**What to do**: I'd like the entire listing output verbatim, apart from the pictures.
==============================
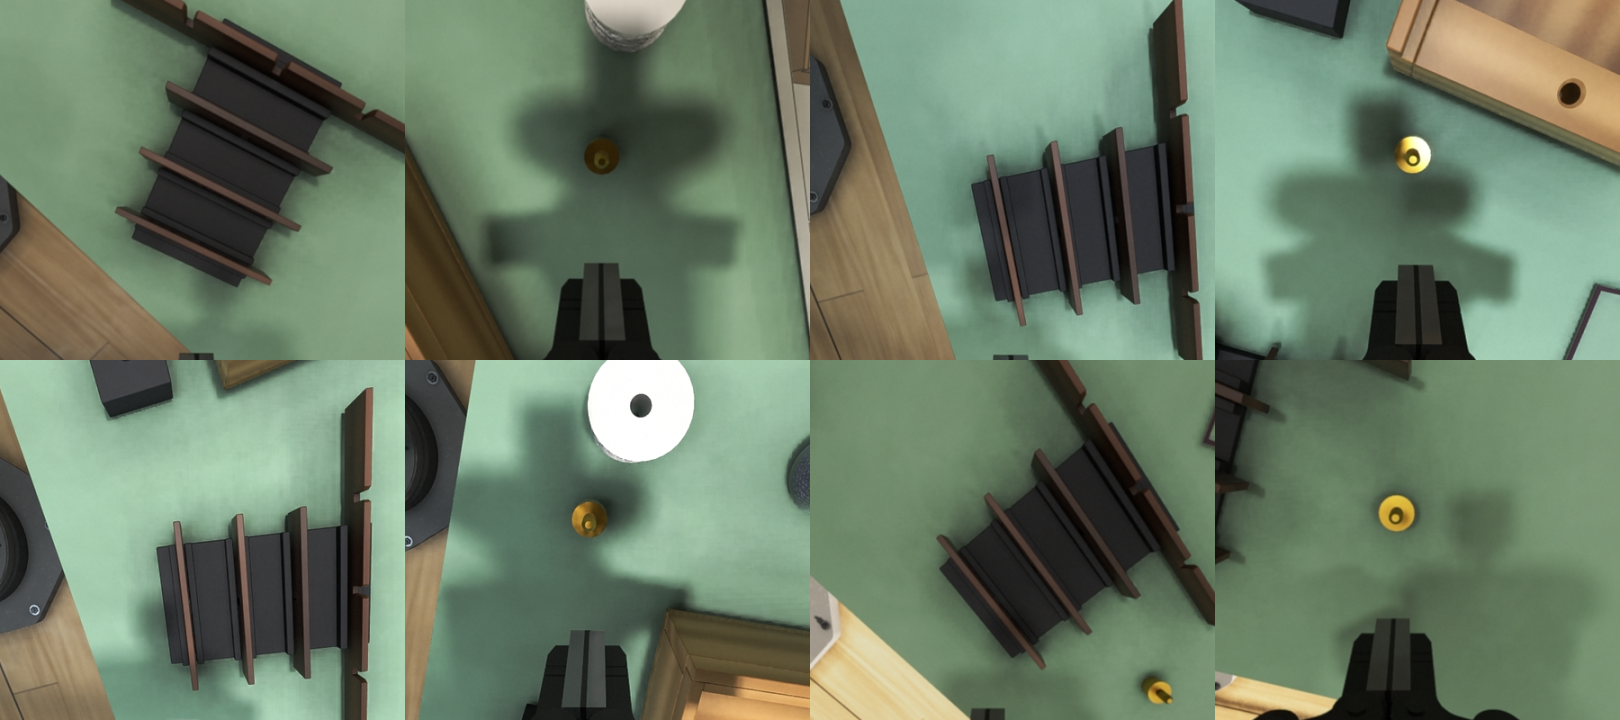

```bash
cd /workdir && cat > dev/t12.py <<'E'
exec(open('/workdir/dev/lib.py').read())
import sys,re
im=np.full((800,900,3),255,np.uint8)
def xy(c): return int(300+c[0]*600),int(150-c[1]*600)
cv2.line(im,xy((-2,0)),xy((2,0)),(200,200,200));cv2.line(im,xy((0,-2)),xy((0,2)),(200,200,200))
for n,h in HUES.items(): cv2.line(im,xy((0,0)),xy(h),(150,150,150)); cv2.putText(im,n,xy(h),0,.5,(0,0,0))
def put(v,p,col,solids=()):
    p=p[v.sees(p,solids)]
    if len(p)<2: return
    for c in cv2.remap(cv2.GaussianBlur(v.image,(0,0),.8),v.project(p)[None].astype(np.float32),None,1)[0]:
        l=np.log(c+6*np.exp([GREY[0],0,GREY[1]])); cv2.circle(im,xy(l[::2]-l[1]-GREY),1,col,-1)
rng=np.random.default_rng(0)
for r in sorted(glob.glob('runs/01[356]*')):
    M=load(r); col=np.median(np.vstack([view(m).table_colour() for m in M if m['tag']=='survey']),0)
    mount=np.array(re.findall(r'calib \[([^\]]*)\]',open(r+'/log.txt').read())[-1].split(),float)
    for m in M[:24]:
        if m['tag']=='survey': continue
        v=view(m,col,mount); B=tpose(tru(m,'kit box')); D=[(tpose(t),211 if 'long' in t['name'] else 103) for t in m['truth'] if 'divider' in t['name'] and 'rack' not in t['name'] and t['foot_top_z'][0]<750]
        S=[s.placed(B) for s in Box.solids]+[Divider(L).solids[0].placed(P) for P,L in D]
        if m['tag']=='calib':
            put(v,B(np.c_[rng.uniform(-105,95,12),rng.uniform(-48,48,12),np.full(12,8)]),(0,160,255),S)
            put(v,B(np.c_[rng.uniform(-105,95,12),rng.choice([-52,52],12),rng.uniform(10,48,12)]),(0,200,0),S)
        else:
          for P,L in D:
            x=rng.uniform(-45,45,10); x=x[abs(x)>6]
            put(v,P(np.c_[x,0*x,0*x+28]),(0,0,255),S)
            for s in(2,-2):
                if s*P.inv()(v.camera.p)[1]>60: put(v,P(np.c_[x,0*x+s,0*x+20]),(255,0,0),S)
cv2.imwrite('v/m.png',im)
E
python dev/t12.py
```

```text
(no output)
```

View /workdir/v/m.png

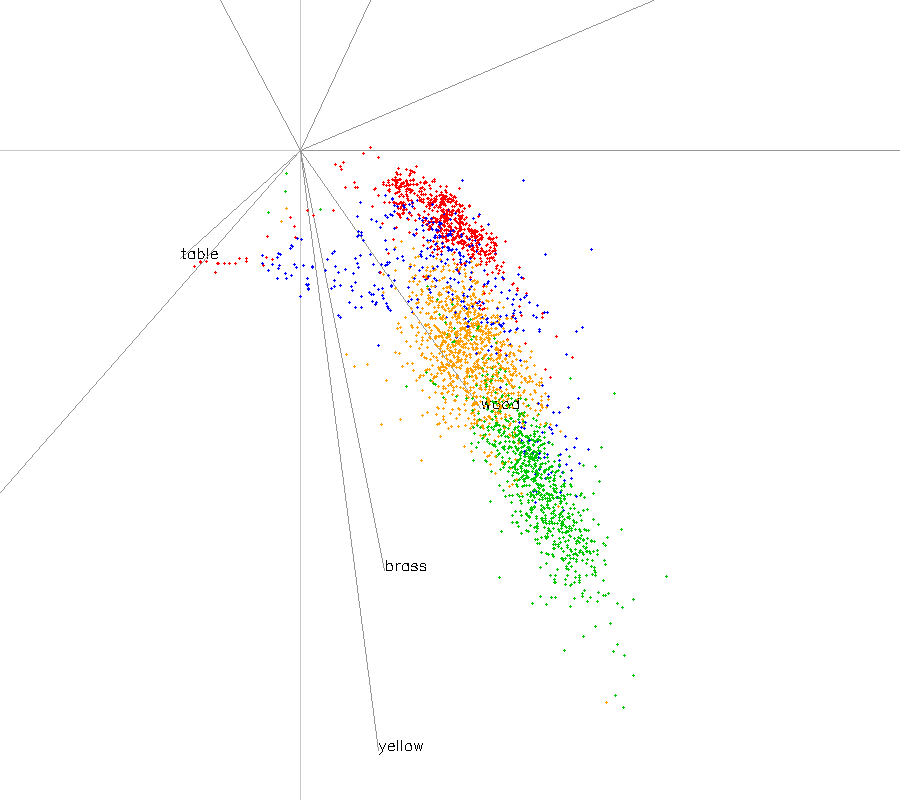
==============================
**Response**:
```bash
cd /workdir && cat > dev/t12.py <<'E'
exec(open('/workdir/dev/lib.py').read())
import sys,re
im=np.full((800,900,3),255,np.uint8)
def xy(c): return int(300+c[0]*600),int(150-c[1]*600)
cv2.line(im,xy((-2,0)),xy((2,0)),(200,200,200));cv2.line(im,xy((0,-2)),xy((0,2)),(200,200,200))
for n,h in HUES.items(): cv2.line(im,xy((0,0)),xy(h),(150,150,150)); cv2.putText(im,n,xy(h),0,.5,(0,0,0))
def put(v,p,col,solids=()):
    p=p[v.sees(p,solids)]
    if len(p)<2: return
    for c in cv2.remap(cv2.GaussianBlur(v.image,(0,0),.8),v.project(p)[None].astype(np.float32),None,1)[0]:
        l=np.log(c+6*np.exp([GREY[0],0,GREY[1]])); cv2.circle(im,xy(l[::2]-l[1]-GREY),1,col,-1)
rng=np.random.default_rng(0)
for r in sorted(glob.glob('runs/01[356]*')):
    M=load(r); col=np.median(np.vstack([view(m).table_colour() for m in M if m['tag']=='survey']),0)
    mount=np.array(re.findall(r'calib \[([^\]]*)\]',open(r+'/log.txt').read())[-1].split(),float)
    for m in M[:24]:
        if m['tag']=='survey': continue
        v=view(m,col,mount); B=tpose(tru(m,'kit box')); D=[(tpose(t),211 if 'long' in t['name'] else 103) for t in m['truth'] if 'divider' in t['name'] and 'rack' not in t['name'] and t['foot_top_z'][0]<750]
        S=[s.placed(B) for s in Box.solids]+[Divider(L).solids[0].placed(P) for P,L in D]
        if m['tag']=='calib':
            put(v,B(np.c_[rng.uniform(-105,95,12),rng.uniform(-48,48,12),np.full(12,8)]),(0,160,255),S)
            put(v,B(np.c_[rng.uniform(-105,95,12),rng.choice([-52,52],12),rng.uniform(10,48,12)]),(0,200,0),S)
        else:
          for P,L in D:
            x=rng.uniform(-45,45,10); x=x[abs(x)>6]
            put(v,P(np.c_[x,0*x,0*x+28]),(0,0,255),S)
            for s in(2,-2):
                if s*P.inv()(v.camera.p)[1]>60: put(v,P(np.c_[x,0*x+s,0*x+20]),(255,0,0),S)
cv2.imwrite('v/m.png',im)
E
python dev/t12.py
```

```text
(no output)
```

View /workdir/v/m.png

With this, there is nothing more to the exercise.